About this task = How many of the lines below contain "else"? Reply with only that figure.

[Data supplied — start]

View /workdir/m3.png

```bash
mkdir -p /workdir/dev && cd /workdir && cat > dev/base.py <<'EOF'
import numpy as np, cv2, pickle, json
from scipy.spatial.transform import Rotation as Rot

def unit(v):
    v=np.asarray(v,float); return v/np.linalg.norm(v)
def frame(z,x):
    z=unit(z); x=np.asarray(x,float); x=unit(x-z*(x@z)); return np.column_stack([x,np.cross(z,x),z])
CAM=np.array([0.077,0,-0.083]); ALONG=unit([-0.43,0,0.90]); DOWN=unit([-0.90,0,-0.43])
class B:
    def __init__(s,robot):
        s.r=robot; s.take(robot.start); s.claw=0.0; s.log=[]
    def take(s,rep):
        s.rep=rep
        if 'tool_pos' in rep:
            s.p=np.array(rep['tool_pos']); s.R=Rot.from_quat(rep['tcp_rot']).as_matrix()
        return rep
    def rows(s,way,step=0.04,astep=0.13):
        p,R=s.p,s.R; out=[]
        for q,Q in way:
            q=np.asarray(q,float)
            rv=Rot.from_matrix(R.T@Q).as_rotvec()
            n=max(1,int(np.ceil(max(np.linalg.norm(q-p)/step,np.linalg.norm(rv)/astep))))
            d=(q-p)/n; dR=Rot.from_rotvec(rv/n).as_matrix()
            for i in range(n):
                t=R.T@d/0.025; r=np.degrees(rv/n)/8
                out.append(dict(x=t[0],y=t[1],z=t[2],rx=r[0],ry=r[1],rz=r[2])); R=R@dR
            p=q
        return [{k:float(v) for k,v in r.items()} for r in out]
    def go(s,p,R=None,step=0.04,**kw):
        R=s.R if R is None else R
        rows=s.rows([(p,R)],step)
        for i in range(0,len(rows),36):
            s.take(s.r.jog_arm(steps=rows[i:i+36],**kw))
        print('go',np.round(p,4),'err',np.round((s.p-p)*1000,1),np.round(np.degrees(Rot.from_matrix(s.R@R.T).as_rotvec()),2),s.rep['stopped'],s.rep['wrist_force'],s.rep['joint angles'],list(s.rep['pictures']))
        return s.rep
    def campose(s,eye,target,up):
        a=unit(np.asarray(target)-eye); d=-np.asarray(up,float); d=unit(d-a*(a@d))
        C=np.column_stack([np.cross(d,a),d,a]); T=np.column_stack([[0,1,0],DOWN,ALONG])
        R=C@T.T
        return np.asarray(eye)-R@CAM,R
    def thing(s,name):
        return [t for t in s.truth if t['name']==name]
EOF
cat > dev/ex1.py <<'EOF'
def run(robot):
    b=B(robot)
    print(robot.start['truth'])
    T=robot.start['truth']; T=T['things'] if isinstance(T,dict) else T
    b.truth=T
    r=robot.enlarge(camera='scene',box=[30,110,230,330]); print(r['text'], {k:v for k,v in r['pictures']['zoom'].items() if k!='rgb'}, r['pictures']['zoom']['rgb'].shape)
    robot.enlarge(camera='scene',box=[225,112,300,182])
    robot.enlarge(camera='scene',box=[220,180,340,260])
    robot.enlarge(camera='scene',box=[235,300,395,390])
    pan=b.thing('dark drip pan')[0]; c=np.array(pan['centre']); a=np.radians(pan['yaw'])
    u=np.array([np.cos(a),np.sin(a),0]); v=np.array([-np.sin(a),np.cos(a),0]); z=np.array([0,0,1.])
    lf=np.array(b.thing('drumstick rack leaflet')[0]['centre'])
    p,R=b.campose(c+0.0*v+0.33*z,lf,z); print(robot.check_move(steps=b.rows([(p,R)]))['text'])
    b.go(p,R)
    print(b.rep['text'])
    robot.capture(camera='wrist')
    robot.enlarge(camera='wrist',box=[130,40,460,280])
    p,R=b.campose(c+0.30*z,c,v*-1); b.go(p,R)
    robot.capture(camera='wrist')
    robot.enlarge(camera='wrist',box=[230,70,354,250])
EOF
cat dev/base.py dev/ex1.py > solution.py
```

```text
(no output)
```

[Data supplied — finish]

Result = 2